Fast Determination of Regional Myocardial Strain Fields From Tagged Cardiac Images Using Harmonic Phase MRI
Background—Tagged MRI of the heart is difficult to implement clinically because of the lack of fast analytical techniques. We investigated the accuracy of harmonic phase (HARP) imaging for rapid quantification of myocardial strains and for detailed analysis of left ventricular (LV) function during dobutamine stimulation.

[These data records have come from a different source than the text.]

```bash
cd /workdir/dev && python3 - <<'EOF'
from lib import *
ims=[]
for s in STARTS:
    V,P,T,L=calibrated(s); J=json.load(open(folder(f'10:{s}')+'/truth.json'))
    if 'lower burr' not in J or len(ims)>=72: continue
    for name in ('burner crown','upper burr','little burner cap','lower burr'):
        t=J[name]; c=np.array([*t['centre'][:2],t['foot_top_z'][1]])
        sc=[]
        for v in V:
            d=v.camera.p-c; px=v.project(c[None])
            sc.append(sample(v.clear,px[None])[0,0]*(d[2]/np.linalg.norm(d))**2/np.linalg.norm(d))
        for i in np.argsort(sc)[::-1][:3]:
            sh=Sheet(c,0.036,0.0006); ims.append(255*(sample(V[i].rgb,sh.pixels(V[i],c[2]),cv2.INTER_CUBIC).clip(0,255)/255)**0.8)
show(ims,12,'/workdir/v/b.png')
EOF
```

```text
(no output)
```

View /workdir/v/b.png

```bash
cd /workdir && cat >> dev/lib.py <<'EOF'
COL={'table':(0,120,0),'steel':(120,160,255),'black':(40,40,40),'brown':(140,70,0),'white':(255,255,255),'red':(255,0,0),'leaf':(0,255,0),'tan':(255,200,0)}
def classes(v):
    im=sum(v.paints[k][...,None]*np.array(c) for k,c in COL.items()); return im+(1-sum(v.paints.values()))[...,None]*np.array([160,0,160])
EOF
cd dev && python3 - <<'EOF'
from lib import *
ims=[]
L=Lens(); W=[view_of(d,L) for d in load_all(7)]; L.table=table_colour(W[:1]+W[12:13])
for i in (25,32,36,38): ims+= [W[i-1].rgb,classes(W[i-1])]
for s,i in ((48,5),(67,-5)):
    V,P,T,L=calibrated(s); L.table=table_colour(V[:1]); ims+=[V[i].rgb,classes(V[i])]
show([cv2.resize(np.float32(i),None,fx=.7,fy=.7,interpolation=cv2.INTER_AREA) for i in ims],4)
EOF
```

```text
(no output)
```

Methods and Results—Tagged MRI was performed in 10 volunteers at rest and during 5 to 20 μg−1 · kg−1 · min−1 dobutamine and in 9 postinfarct patients at rest. We compared 2D myocardial strains (circumferential shortening, Ecc; maximal shortening, E2; and E2, direction) as assessed by a conventional technique and by HARP. Full quantitative analysis of the data was 10 times faster with HARP. For pooled data, the regression coefficient was r=0.93 for each strain (P<0.001). In volunteers, Ecc and E2 were greater in the free wall than in the septum (P<0.01), but recruitable myocardial strain at peak dobutamine was greater in the LV septum (P<0.01). E2 orientation shifted away from the circumferential direction at peak dobutamine (P<0.01). HARP accurately detected subtle changes in myocardial strain fields under increasing doses of dobutamine. In patients, HARP-determined Ecc and E2 values were dramatically reduced in the asynergic segments as compared with remote (P<0.001), and E2 direction shifted away from the circumferential direction (P<0.001).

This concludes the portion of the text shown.